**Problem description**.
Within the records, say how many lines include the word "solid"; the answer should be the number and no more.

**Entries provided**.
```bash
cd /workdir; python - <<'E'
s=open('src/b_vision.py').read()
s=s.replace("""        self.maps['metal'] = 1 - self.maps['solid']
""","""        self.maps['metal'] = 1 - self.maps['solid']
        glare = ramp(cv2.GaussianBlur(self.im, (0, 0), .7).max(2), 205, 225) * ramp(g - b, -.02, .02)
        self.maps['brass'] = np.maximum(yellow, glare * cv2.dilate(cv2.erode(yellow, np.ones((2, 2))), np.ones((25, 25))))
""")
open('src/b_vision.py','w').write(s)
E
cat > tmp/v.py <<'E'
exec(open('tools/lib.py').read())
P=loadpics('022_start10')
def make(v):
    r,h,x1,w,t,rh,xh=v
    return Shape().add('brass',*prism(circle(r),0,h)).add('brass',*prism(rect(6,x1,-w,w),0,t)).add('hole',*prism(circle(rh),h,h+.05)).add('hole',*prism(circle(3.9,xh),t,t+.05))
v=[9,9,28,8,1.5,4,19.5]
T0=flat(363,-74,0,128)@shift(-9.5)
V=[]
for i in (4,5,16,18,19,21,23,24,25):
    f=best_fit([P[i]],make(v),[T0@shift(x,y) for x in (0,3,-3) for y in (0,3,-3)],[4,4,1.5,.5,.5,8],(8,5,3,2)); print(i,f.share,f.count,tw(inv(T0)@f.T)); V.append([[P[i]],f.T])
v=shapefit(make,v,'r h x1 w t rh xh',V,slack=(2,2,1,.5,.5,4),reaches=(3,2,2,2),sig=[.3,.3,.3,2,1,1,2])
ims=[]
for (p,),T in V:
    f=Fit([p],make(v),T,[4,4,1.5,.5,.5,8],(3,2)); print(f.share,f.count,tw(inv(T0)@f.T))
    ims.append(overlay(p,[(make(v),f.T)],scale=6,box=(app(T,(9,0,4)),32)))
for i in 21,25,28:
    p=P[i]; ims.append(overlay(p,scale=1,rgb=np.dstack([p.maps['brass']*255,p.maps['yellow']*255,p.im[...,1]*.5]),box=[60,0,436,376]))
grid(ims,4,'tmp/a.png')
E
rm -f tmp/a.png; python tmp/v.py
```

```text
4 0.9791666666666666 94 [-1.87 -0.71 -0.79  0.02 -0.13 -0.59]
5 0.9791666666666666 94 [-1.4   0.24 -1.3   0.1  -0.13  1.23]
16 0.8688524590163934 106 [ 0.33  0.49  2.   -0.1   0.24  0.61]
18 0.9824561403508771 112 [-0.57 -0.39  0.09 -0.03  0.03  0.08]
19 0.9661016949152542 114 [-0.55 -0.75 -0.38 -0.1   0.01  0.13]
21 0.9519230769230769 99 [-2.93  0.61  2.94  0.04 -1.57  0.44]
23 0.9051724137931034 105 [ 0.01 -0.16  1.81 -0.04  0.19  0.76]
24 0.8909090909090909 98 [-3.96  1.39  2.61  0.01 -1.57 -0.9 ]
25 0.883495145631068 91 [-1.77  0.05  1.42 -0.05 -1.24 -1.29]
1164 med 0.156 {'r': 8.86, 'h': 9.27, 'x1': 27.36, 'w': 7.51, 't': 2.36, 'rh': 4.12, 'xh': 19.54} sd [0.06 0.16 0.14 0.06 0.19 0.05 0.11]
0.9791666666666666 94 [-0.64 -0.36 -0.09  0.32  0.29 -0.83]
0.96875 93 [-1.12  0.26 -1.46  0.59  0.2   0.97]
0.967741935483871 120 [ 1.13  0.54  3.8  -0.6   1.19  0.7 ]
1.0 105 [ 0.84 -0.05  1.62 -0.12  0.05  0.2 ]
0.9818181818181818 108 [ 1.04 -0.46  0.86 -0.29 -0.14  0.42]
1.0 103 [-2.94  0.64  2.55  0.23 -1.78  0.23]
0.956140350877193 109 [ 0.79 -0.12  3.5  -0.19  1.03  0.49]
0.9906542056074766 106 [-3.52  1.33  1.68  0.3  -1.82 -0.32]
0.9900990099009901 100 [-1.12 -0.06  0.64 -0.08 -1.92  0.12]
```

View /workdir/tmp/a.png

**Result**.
2